Anti-Vax Nation

A plausible cause for a measles outbreak


The measles virus, scientifically known as Rubeola, is one of the most contagious and infectious diseases known and is considered to be one of the leading causes of death among young children around the world. If one contracts the disease, they alone can infect 90 percent of the people that come into direct or indirect contact with them.

According to the Centers for Disease Control, 79 individual measles cases have been documented in the United States over the month of January alone, and that number is expected to rise. This sudden, but not so surprising, outbreak is causing communities, states, and the nation to call for a state of emergency. Due to poor peer influence and the ever-growing negative opinion emphasized on the internet by the Anti-vaccination movement, measles is coming back with a vengeance, and is here to show why everyone is wrong for believing that the preventive measures set in place are ineffective.

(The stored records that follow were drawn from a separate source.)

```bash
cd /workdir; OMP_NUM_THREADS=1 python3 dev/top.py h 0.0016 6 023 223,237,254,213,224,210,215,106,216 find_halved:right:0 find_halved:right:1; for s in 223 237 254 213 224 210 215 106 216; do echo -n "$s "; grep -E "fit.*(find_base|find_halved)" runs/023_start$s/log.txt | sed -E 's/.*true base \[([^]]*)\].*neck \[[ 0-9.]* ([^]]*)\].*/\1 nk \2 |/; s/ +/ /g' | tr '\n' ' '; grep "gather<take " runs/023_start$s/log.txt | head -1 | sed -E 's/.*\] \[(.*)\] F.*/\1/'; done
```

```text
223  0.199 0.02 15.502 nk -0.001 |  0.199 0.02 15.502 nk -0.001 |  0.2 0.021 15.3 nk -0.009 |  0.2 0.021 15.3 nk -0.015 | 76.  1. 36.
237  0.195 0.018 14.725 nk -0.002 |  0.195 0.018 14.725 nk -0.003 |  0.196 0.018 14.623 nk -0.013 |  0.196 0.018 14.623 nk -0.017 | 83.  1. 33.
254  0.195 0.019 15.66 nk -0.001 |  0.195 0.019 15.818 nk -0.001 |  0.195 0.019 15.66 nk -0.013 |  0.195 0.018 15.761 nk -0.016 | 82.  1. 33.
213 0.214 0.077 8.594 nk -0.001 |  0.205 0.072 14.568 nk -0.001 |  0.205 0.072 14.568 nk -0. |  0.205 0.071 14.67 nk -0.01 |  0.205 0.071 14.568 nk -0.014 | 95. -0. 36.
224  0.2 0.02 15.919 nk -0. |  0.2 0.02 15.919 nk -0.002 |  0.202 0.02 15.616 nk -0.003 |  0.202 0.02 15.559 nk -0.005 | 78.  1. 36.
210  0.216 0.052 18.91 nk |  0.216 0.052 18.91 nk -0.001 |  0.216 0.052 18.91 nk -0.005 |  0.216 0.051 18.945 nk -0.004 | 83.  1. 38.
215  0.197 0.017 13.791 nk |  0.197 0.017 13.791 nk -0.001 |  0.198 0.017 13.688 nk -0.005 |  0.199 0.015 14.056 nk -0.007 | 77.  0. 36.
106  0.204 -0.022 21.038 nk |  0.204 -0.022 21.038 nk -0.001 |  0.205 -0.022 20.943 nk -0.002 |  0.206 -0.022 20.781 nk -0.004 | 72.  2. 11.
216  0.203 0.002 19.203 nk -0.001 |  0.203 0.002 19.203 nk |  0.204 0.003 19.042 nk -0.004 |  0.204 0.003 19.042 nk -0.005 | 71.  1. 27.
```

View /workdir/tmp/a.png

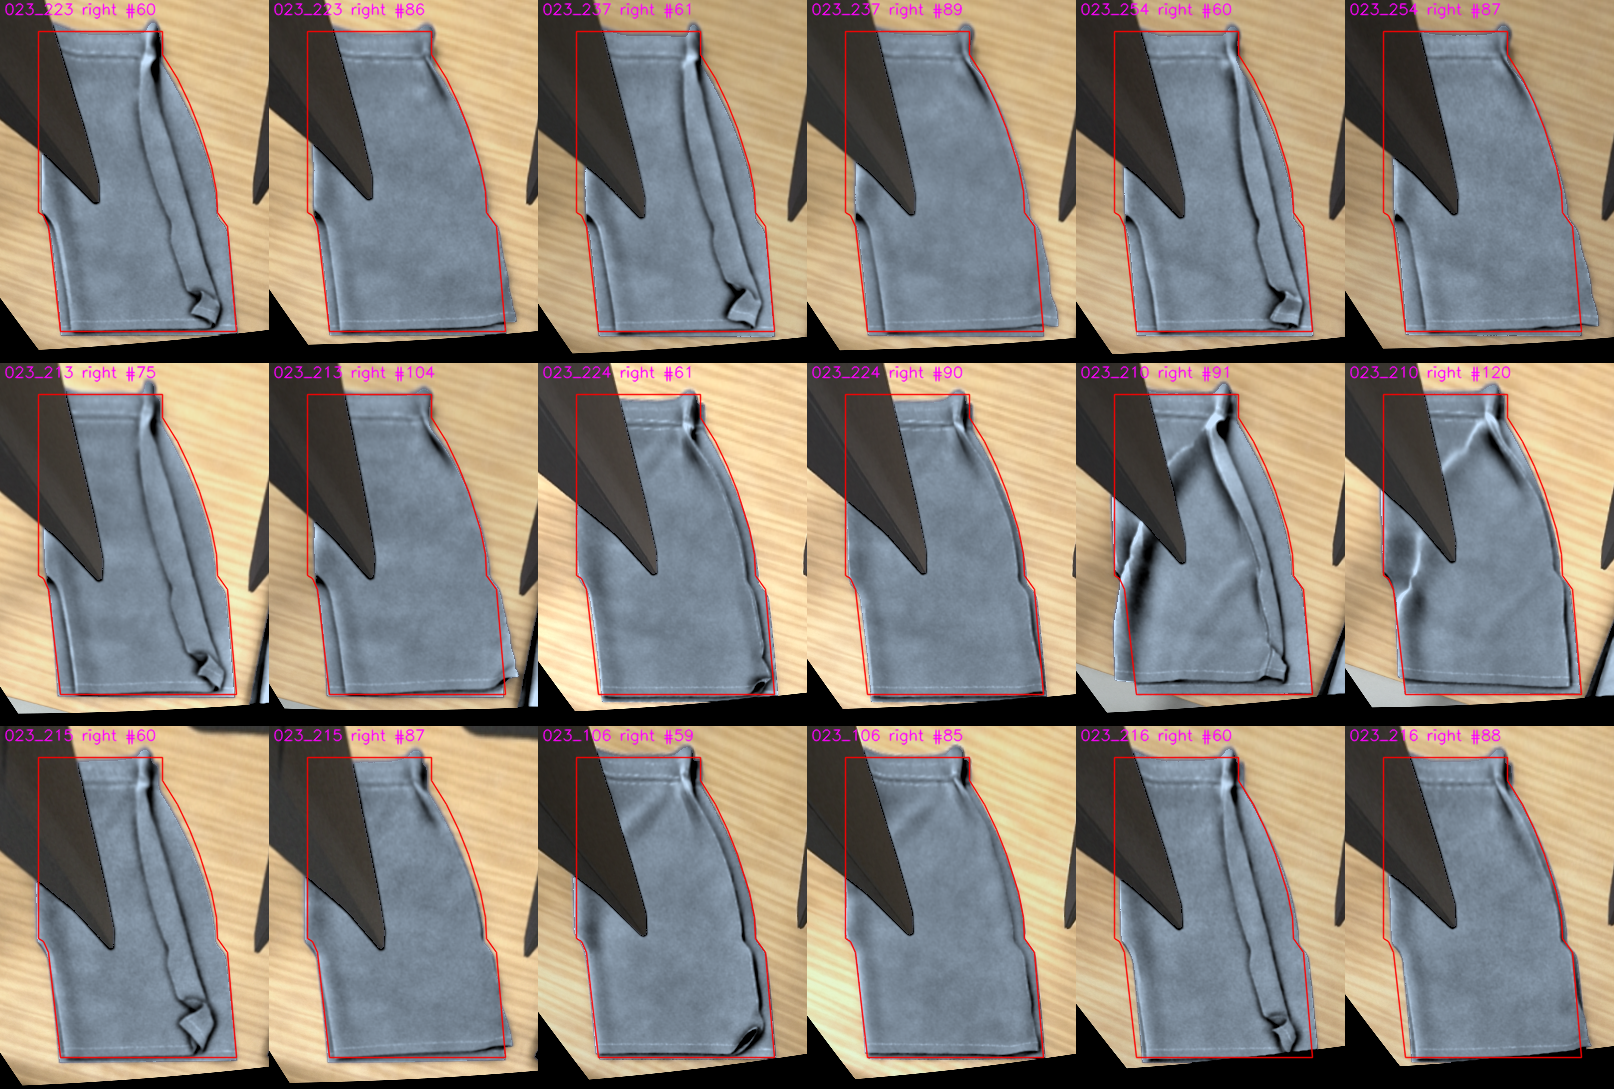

The current outbreak in the United States is likely connected to the massive outbreaks happening in Ukraine and Israel. International travelers that are either unvaccinated, or not fully vaccinated, are contracting the disease outside of the country and bringing it back to the U.S. as a souvenir. In most cases, measles is said to be silent in the beginning stages of infection, causing a slight fever, dry cough, runny nose, and swollen eyes. Once the virus is fully engaged in warfare among the immune cells of the body, the most obvious symptom becomes a rash that covers the body from head to toe. An infected individual is considered contagious four days prior to developing and four days following the rash.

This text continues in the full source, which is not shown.